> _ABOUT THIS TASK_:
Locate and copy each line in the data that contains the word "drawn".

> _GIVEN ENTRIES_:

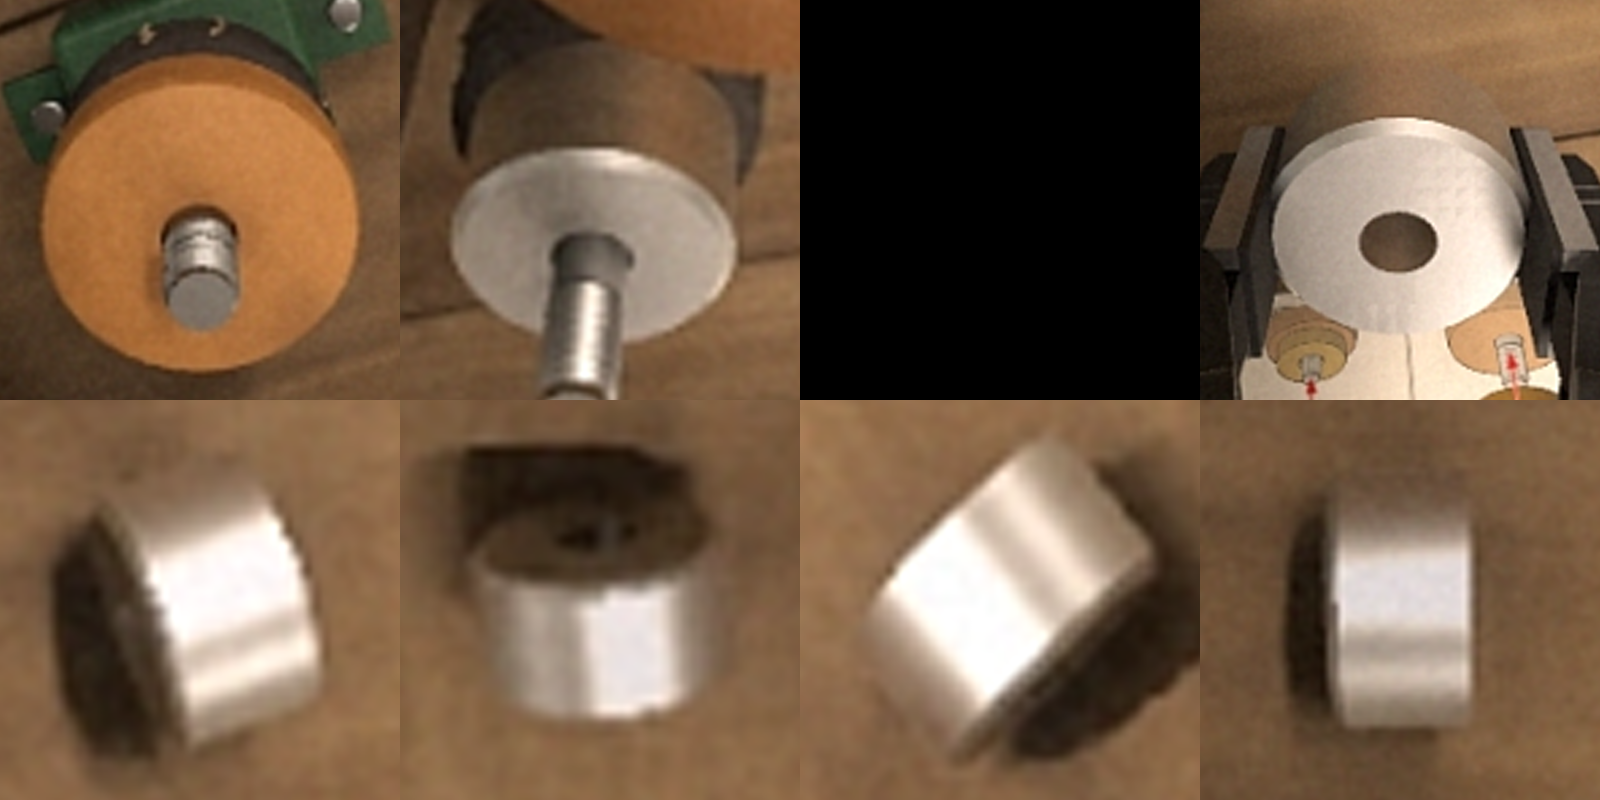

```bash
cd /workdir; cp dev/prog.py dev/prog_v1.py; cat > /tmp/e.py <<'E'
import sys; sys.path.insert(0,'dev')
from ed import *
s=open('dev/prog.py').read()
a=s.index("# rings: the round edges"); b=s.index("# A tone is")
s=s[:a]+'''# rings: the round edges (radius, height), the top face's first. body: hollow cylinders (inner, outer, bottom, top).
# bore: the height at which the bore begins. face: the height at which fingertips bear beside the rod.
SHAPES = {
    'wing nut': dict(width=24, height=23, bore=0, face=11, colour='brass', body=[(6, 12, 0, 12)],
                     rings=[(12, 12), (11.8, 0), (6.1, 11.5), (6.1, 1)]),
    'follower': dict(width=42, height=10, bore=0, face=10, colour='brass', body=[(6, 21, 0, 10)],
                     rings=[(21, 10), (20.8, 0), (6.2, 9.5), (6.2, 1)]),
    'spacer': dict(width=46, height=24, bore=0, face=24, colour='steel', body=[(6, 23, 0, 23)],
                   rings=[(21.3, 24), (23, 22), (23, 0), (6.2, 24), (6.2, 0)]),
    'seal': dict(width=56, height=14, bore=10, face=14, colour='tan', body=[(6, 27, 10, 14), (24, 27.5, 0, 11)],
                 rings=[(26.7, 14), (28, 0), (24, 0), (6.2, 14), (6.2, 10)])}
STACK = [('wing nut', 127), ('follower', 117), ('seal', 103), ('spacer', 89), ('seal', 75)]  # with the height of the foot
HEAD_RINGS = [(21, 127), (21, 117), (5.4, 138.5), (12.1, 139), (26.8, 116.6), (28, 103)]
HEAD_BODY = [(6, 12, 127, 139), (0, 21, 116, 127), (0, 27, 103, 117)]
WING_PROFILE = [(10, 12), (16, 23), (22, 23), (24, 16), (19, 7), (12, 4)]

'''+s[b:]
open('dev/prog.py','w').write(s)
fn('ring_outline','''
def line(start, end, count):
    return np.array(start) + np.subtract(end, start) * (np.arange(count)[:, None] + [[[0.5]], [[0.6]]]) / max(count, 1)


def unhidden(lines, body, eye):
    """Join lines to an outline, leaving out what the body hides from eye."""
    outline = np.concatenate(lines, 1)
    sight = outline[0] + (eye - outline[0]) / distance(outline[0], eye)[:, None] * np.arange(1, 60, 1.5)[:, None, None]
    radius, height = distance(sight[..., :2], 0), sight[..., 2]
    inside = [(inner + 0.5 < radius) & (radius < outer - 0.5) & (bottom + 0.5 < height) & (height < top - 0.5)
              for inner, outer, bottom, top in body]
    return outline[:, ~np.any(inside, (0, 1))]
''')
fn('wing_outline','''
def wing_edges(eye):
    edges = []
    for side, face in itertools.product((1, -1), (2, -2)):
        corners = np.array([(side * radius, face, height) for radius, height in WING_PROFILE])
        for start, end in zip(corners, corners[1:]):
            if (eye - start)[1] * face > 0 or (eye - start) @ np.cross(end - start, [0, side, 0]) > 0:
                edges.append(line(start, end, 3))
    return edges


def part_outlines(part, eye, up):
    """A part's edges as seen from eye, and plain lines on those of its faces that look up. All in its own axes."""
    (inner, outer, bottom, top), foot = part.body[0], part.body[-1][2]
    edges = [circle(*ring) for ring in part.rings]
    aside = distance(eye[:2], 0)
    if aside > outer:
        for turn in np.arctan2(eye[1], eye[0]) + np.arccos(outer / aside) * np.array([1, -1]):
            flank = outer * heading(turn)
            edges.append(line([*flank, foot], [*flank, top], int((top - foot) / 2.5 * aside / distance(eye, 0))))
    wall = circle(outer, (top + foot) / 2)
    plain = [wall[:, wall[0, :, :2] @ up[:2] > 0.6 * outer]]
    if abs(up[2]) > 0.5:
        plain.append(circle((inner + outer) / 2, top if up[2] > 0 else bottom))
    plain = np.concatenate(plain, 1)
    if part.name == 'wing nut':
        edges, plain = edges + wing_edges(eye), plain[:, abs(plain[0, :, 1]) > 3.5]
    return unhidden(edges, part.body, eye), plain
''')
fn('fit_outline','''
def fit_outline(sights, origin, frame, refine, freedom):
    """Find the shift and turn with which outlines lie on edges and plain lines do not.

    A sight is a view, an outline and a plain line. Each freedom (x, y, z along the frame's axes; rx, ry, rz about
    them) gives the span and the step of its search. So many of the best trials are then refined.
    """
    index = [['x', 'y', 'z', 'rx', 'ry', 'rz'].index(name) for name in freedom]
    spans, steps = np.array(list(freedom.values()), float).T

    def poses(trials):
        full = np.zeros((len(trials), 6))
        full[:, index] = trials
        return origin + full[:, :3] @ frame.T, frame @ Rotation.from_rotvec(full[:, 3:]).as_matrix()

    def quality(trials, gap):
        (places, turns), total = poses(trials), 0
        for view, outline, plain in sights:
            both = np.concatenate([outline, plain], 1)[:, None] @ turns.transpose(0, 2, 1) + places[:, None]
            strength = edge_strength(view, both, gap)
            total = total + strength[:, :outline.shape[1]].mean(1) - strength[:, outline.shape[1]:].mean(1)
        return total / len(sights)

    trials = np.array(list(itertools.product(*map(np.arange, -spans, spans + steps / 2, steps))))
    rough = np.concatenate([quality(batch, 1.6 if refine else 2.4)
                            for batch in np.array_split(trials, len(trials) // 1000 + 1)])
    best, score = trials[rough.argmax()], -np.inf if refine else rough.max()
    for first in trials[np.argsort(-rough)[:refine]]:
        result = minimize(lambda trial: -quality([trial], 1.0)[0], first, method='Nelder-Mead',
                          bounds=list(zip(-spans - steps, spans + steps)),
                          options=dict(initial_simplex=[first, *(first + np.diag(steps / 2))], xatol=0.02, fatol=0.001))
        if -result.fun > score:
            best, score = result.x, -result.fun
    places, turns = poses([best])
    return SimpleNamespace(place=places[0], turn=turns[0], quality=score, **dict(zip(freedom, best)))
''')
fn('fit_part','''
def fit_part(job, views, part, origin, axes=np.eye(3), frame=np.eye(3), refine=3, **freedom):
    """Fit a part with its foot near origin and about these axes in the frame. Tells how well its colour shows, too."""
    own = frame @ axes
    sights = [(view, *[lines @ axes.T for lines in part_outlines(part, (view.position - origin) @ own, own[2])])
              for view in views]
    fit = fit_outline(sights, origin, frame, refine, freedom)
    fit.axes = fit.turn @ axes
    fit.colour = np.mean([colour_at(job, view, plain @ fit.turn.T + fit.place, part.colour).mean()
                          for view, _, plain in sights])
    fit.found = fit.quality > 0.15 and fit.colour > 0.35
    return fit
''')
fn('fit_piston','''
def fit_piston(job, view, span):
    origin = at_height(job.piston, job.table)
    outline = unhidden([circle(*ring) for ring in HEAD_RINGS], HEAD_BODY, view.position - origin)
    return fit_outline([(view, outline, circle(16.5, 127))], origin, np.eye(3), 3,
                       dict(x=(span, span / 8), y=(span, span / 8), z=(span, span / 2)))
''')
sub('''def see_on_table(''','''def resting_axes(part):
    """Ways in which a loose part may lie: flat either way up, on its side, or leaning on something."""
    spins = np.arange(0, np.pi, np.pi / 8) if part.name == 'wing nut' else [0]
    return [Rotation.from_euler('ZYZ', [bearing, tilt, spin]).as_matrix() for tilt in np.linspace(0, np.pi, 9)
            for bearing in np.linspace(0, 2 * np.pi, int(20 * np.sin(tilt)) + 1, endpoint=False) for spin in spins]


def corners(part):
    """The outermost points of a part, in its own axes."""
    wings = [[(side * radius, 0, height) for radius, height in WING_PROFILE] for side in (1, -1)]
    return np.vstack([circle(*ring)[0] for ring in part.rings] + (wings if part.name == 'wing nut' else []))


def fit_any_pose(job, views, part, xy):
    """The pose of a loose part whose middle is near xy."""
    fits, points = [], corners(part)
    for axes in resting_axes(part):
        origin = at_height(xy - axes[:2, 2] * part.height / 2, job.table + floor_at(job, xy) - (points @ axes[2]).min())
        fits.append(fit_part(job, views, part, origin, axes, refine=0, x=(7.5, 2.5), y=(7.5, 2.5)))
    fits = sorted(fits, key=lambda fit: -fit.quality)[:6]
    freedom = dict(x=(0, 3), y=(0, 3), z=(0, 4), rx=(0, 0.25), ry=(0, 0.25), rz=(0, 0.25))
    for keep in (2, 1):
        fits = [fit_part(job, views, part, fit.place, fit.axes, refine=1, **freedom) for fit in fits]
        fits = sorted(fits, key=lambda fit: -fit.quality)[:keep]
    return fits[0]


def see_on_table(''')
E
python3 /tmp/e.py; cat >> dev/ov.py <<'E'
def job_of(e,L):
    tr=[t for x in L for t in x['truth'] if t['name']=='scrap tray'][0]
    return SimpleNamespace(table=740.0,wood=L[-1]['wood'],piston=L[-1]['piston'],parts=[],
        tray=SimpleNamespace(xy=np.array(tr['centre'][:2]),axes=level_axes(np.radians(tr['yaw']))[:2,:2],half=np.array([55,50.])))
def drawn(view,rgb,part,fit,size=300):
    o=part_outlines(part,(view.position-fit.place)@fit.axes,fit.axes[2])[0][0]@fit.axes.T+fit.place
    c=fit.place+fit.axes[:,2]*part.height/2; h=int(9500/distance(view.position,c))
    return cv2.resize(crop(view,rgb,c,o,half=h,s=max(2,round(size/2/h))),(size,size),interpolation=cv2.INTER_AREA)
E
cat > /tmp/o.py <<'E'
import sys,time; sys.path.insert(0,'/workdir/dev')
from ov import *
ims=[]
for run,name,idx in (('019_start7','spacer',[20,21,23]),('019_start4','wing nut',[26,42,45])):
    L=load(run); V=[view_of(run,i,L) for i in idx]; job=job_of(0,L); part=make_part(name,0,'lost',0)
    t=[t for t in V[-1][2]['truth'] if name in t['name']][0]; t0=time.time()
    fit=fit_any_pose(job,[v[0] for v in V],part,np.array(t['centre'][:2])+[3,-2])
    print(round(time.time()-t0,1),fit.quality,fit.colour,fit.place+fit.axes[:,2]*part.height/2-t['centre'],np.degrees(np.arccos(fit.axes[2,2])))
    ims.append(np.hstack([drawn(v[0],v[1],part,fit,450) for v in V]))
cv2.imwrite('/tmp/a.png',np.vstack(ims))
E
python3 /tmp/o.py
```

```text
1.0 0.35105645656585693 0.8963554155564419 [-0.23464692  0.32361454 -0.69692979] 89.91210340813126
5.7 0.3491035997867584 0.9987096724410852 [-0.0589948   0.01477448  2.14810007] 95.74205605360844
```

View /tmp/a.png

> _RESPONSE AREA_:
def drawn(view,rgb,part,fit,size=300):
    ims.append(np.hstack([drawn(v[0],v[1],part,fit,450) for v in V]))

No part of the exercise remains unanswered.